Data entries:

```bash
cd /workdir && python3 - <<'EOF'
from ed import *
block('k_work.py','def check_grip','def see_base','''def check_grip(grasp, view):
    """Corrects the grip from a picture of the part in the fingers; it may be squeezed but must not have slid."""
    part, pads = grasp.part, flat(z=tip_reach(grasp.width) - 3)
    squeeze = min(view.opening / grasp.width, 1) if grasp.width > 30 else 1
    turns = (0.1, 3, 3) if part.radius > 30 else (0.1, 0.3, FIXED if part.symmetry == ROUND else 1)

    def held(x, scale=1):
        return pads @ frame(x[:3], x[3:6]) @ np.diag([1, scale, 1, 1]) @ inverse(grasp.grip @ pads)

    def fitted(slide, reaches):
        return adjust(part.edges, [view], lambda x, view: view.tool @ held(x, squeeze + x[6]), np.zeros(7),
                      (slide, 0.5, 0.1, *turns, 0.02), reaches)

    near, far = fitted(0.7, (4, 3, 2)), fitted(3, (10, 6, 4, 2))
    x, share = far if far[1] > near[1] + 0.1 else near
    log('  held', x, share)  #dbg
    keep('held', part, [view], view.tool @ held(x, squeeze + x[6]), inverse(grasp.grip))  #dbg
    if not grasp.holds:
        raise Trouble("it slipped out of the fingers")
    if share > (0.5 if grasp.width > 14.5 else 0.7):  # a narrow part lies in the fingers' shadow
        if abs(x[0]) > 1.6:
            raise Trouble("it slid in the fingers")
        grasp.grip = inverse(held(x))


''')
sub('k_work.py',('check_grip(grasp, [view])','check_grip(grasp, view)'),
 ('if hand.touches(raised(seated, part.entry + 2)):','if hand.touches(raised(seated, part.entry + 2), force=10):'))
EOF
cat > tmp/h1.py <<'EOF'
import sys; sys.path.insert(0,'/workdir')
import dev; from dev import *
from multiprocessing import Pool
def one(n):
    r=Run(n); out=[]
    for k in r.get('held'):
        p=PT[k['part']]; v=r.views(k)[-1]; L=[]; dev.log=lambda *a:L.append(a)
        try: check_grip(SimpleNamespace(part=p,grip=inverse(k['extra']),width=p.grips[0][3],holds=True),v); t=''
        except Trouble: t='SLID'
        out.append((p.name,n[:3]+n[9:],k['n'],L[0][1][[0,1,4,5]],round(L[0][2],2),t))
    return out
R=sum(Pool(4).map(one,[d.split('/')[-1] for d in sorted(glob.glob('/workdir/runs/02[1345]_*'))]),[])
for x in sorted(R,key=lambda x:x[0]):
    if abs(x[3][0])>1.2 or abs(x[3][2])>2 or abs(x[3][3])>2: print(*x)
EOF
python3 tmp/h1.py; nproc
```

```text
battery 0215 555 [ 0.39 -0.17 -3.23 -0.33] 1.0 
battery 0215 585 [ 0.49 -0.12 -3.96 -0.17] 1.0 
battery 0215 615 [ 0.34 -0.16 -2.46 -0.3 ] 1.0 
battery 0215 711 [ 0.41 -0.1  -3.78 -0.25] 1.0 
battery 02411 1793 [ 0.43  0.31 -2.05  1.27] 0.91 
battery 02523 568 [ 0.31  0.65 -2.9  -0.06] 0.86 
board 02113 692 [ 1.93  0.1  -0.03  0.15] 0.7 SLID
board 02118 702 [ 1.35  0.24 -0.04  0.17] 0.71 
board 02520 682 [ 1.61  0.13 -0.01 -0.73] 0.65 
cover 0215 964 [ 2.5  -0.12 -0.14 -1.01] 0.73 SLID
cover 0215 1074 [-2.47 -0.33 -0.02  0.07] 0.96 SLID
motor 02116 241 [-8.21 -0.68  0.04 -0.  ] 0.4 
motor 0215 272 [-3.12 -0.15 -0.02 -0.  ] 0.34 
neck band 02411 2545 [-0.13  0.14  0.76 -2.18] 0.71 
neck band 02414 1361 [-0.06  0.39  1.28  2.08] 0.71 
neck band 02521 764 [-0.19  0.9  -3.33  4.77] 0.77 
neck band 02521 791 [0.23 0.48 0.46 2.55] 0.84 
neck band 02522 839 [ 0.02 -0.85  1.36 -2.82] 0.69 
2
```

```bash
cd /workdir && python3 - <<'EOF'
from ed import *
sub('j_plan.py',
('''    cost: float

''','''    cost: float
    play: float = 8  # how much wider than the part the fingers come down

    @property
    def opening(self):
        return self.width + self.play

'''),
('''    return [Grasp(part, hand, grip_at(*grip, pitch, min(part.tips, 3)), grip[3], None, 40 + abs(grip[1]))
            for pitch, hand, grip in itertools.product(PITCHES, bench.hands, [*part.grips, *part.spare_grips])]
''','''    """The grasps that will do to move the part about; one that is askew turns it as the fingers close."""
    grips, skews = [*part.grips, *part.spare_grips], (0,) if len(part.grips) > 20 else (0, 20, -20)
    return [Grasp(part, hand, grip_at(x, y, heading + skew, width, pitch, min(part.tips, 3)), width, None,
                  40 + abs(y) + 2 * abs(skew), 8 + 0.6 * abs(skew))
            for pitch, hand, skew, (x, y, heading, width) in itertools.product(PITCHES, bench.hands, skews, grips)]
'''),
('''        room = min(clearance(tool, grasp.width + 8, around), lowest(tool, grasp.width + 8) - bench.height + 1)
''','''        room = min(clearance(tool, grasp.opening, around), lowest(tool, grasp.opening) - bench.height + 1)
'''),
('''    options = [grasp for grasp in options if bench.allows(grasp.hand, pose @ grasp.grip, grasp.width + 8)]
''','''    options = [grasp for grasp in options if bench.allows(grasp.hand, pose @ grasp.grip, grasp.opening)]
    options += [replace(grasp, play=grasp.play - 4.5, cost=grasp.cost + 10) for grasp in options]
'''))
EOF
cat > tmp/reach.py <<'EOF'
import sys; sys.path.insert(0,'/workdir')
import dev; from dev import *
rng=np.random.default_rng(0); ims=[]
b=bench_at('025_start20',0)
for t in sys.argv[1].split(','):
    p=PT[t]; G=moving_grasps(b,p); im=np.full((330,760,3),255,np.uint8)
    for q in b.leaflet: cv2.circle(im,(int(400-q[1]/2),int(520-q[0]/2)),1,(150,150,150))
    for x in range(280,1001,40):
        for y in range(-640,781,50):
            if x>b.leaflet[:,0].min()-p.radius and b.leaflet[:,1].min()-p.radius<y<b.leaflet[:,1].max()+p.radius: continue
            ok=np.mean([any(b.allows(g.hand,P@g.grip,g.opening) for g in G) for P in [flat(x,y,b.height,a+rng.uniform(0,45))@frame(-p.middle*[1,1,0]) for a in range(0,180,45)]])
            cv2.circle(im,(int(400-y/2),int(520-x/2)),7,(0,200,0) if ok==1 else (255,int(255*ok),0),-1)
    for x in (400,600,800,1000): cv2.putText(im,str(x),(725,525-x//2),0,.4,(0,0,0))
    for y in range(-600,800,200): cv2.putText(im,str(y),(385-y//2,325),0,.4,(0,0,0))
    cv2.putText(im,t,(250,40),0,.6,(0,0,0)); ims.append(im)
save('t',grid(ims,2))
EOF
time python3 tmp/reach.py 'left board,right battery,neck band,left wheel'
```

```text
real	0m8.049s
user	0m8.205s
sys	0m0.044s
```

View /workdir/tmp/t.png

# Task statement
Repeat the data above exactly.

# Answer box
```bash
cd /workdir && python3 - <<'EOF'
from ed import *
block('k_work.py','def check_grip','def see_base','''def check_grip(grasp, view):
    """Corrects the grip from a picture of the part in the fingers; it may be squeezed but must not have slid."""
    part, pads = grasp.part, flat(z=tip_reach(grasp.width) - 3)
    squeeze = min(view.opening / grasp.width, 1) if grasp.width > 30 else 1
    turns = (0.1, 3, 3) if part.radius > 30 else (0.1, 0.3, FIXED if part.symmetry == ROUND else 1)

    def held(x, scale=1):
        return pads @ frame(x[:3], x[3:6]) @ np.diag([1, scale, 1, 1]) @ inverse(grasp.grip @ pads)

    def fitted(slide, reaches):
        return adjust(part.edges, [view], lambda x, view: view.tool @ held(x, squeeze + x[6]), np.zeros(7),
                      (slide, 0.5, 0.1, *turns, 0.02), reaches)

    near, far = fitted(0.7, (4, 3, 2)), fitted(3, (10, 6, 4, 2))
    x, share = far if far[1] > near[1] + 0.1 else near
    log('  held', x, share)  #dbg
    keep('held', part, [view], view.tool @ held(x, squeeze + x[6]), inverse(grasp.grip))  #dbg
    if not grasp.holds:
        raise Trouble("it slipped out of the fingers")
    if share > (0.5 if grasp.width > 14.5 else 0.7):  # a narrow part lies in the fingers' shadow
        if abs(x[0]) > 1.6:
            raise Trouble("it slid in the fingers")
        grasp.grip = inverse(held(x))


''')
sub('k_work.py',('check_grip(grasp, [view])','check_grip(grasp, view)'),
 ('if hand.touches(raised(seated, part.entry + 2)):','if hand.touches(raised(seated, part.entry + 2), force=10):'))
EOF
cat > tmp/h1.py <<'EOF'
import sys; sys.path.insert(0,'/workdir')
import dev; from dev import *
from multiprocessing import Pool
def one(n):
    r=Run(n); out=[]
    for k in r.get('held'):
        p=PT[k['part']]; v=r.views(k)[-1]; L=[]; dev.log=lambda *a:L.append(a)
        try: check_grip(SimpleNamespace(part=p,grip=inverse(k['extra']),width=p.grips[0][3],holds=True),v); t=''
        except Trouble: t='SLID'
        out.append((p.name,n[:3]+n[9:],k['n'],L[0][1][[0,1,4,5]],round(L[0][2],2),t))
    return out
R=sum(Pool(4).map(one,[d.split('/')[-1] for d in sorted(glob.glob('/workdir/runs/02[1345]_*'))]),[])
for x in sorted(R,key=lambda x:x[0]):
    if abs(x[3][0])>1.2 or abs(x[3][2])>2 or abs(x[3][3])>2: print(*x)
EOF
python3 tmp/h1.py; nproc
```

```text
battery 0215 555 [ 0.39 -0.17 -3.23 -0.33] 1.0 
battery 0215 585 [ 0.49 -0.12 -3.96 -0.17] 1.0 
battery 0215 615 [ 0.34 -0.16 -2.46 -0.3 ] 1.0 
battery 0215 711 [ 0.41 -0.1  -3.78 -0.25] 1.0 
battery 02411 1793 [ 0.43  0.31 -2.05  1.27] 0.91 
battery 02523 568 [ 0.31  0.65 -2.9  -0.06] 0.86 
board 02113 692 [ 1.93  0.1  -0.03  0.15] 0.7 SLID
board 02118 702 [ 1.35  0.24 -0.04  0.17] 0.71 
board 02520 682 [ 1.61  0.13 -0.01 -0.73] 0.65 
cover 0215 964 [ 2.5  -0.12 -0.14 -1.01] 0.73 SLID
cover 0215 1074 [-2.47 -0.33 -0.02  0.07] 0.96 SLID
motor 02116 241 [-8.21 -0.68  0.04 -0.  ] 0.4 
motor 0215 272 [-3.12 -0.15 -0.02 -0.  ] 0.34 
neck band 02411 2545 [-0.13  0.14  0.76 -2.18] 0.71 
neck band 02414 1361 [-0.06  0.39  1.28  2.08] 0.71 
neck band 02521 764 [-0.19  0.9  -3.33  4.77] 0.77 
neck band 02521 791 [0.23 0.48 0.46 2.55] 0.84 
neck band 02522 839 [ 0.02 -0.85  1.36 -2.82] 0.69 
2
```

```bash
cd /workdir && python3 - <<'EOF'
from ed import *
sub('j_plan.py',
('''    cost: float

''','''    cost: float
    play: float = 8  # how much wider than the part the fingers come down

    @property
    def opening(self):
        return self.width + self.play

'''),
('''    return [Grasp(part, hand, grip_at(*grip, pitch, min(part.tips, 3)), grip[3], None, 40 + abs(grip[1]))
            for pitch, hand, grip in itertools.product(PITCHES, bench.hands, [*part.grips, *part.spare_grips])]
''','''    """The grasps that will do to move the part about; one that is askew turns it as the fingers close."""
    grips, skews = [*part.grips, *part.spare_grips], (0,) if len(part.grips) > 20 else (0, 20, -20)
    return [Grasp(part, hand, grip_at(x, y, heading + skew, width, pitch, min(part.tips, 3)), width, None,
                  40 + abs(y) + 2 * abs(skew), 8 + 0.6 * abs(skew))
            for pitch, hand, skew, (x, y, heading, width) in itertools.product(PITCHES, bench.hands, skews, grips)]
'''),
('''        room = min(clearance(tool, grasp.width + 8, around), lowest(tool, grasp.width + 8) - bench.height + 1)
''','''        room = min(clearance(tool, grasp.opening, around), lowest(tool, grasp.opening) - bench.height + 1)
'''),
('''    options = [grasp for grasp in options if bench.allows(grasp.hand, pose @ grasp.grip, grasp.width + 8)]
''','''    options = [grasp for grasp in options if bench.allows(grasp.hand, pose @ grasp.grip, grasp.opening)]
    options += [replace(grasp, play=grasp.play - 4.5, cost=grasp.cost + 10) for grasp in options]
'''))
EOF
cat > tmp/reach.py <<'EOF'
import sys; sys.path.insert(0,'/workdir')
import dev; from dev import *
rng=np.random.default_rng(0); ims=[]
b=bench_at('025_start20',0)
for t in sys.argv[1].split(','):
    p=PT[t]; G=moving_grasps(b,p); im=np.full((330,760,3),255,np.uint8)
    for q in b.leaflet: cv2.circle(im,(int(400-q[1]/2),int(520-q[0]/2)),1,(150,150,150))
    for x in range(280,1001,40):
        for y in range(-640,781,50):
            if x>b.leaflet[:,0].min()-p.radius and b.leaflet[:,1].min()-p.radius<y<b.leaflet[:,1].max()+p.radius: continue
            ok=np.mean([any(b.allows(g.hand,P@g.grip,g.opening) for g in G) for P in [flat(x,y,b.height,a+rng.uniform(0,45))@frame(-p.middle*[1,1,0]) for a in range(0,180,45)]])
            cv2.circle(im,(int(400-y/2),int(520-x/2)),7,(0,200,0) if ok==1 else (255,int(255*ok),0),-1)
    for x in (400,600,800,1000): cv2.putText(im,str(x),(725,525-x//2),0,.4,(0,0,0))
    for y in range(-600,800,200): cv2.putText(im,str(y),(385-y//2,325),0,.4,(0,0,0))
    cv2.putText(im,t,(250,40),0,.6,(0,0,0)); ims.append(im)
save('t',grid(ims,2))
EOF
time python3 tmp/reach.py 'left board,right battery,neck band,left wheel'
```

```text
real	0m8.049s
user	0m8.205s
sys	0m0.044s
```

View /workdir/tmp/t.png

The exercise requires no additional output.